- Country of origin: Cameroon
- Original language: French

Production
- Production location: Douala

= Equinoxe TV =

Cameroon-based television station

Equinoxe is a Cameroon-based television station. Soon after its launch, it became one of the most vocal critics of Paul Biya's regime.

The station was notorious for showing live footage of political demonstration against constitutional change in Cameroon which favoured president Biya's stay in power after 2011 when he is constitutionally barred from running for office again. The station was suspended from broadcast in January 2008 provoking widespread protest in Douala where it is based. It is even believed that it suspension was one of the remote causes of the February general strike in Cameroon against rising food prices, the cost of fuel and constitutional amendment which left over one hundred people dead (40 in official estimates) and state and private property worth millions of dollars damaged.

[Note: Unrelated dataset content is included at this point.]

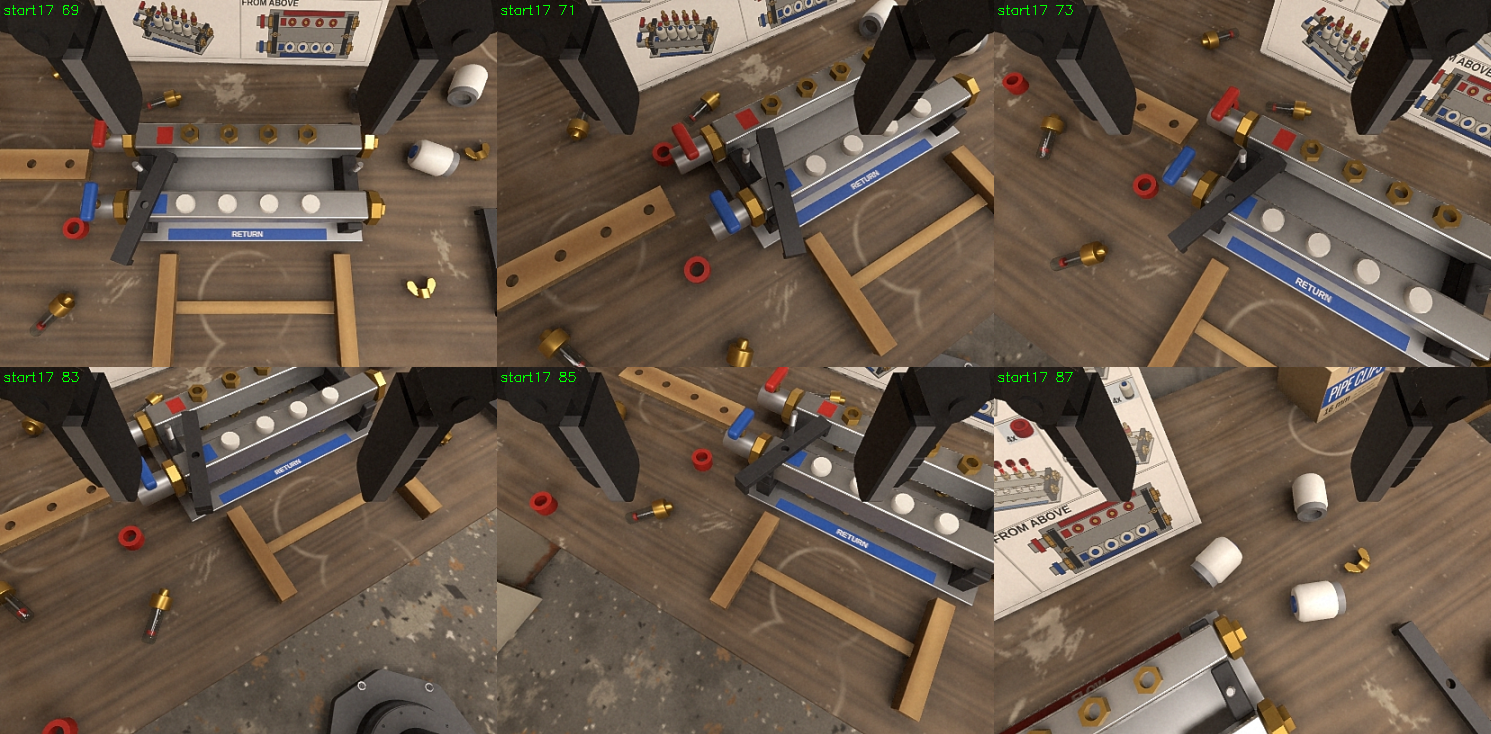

The station has a myriad of interesting political programmes, one of which is the popular 'Droit De Reponse' aired every Sunday from 12:00 currently moderated by journalist Sandrine Yamga. The TV is owned by business mogul from the West Region of Cameroon, Severin Tchounke, who also owns a critical Daily newspaper, La Nouvelle Expression. some journalists currently working for the TV station include, Herve, K, Vivian Kamwa, Nfor Hanson, Jack Ekwe Kingue, Sandrine Yanga, Julie Ngue, Chris Thobie, Roland Akong, Marcelin Ngansop, Cedric Noufele, Serge Alain Ottou, among others.

As of 2020, two surveys by Médiametrie and Kantar Media revealed that it was the most watched television channel in Cameroon, ahead of TV Novelas and TV5MONDE.